Obviously I’m biased when it comes to my dads cooking – but like I’ve mentioned before here, I’ve not tasted a better biryani than his and that’s a fact. As for everything else on this plate, I wish I could feed everyone this exact dish, it has everything a punjabi dish should have, flavour, heat, coolness and a hint of sweetness.


I came across this style of yoghurt from a good friend of mine. Her mother made this beautiful yoghurt with grated cucumber, coriander, grinded cumin seeds, salt and to my surprise, sugar. Which complimented the chicken well and everything else.

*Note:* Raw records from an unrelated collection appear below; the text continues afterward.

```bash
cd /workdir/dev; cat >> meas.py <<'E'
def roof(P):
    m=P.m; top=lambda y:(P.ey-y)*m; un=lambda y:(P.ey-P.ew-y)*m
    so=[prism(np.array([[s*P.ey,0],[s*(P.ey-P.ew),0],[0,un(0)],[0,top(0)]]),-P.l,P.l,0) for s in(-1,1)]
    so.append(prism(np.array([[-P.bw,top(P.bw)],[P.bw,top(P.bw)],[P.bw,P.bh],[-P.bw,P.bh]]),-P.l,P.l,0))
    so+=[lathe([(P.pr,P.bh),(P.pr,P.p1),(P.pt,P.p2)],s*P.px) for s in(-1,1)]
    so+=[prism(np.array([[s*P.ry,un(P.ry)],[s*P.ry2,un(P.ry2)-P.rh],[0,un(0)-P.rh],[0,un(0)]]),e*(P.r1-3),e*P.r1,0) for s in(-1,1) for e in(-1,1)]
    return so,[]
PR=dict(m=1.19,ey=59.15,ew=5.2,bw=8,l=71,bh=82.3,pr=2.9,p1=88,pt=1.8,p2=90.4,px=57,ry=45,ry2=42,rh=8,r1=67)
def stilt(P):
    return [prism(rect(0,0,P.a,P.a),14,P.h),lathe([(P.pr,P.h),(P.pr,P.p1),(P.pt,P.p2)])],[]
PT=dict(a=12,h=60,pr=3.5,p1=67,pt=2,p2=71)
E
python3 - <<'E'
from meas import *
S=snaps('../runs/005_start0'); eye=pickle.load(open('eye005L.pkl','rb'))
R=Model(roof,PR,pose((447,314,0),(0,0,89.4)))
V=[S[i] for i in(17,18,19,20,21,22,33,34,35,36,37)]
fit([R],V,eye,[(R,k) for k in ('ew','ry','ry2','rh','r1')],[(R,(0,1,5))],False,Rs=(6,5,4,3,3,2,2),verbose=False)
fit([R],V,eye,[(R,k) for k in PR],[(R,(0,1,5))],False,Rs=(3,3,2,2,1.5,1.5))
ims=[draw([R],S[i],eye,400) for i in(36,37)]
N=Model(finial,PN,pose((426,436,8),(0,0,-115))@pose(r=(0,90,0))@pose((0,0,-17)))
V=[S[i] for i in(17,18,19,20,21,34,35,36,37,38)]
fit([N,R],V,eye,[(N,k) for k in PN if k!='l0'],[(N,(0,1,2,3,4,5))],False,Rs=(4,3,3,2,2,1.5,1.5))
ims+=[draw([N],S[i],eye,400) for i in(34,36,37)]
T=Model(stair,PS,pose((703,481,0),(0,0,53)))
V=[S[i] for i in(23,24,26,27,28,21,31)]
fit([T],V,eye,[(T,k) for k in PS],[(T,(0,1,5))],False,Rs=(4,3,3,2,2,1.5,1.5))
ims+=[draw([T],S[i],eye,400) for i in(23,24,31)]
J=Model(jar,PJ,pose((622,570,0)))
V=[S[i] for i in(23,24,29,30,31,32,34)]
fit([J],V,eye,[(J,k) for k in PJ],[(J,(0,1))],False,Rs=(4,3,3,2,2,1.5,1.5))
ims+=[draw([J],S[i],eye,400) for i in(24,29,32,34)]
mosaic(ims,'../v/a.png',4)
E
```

It brought the whole dish together and has become my personal favourite style of yoghurt.




And is it really Ramadan without the famous fruit-chaat.


In this case it was a fruit salad, I decided to miss out the chaat masala as I feel the spices ruin the natural fruit flavour. Why ruin it with heaps of spices. Simple and delicious. You can put in any fruit you like, there are no limitations.


I squeezed about 5/6 oranges for this dish, some people like to add in orange juice from a carton but I feel that takes away the originality of it.




“The household that has dates, will not go hungry” – (Sahih Muslim, Hadith)

Dates come with many beneficial qualities, these are:


  1. Very nutritious

  2. High in fibre

  3. Full of anti-oxidants to fight diseases

  4. Improves brain function

  5. May promote natural labour

  6. Good for bones as well as lowering cholesterol




Every year in our house, it’s tradition for us to make this lime drink, known as “skanjvee” (skanjvi?) anyways, this drink is so refreshing! and it only takes 5 minutes to make.

First you get a jug of cold water and put however much sugar you want in and let the sugar dissolve. Squeeze about 4/5 limes and there you have it. Bung it all together and add some ice. You can add in some mint, in Pakistan some people like to add in salt. But it’s not my cup of tea (or shall I say skanjvee?)


I think everyone’s house is different when it comes to Iftar and I’d like to know what you guys eat and what traditions you have during this month.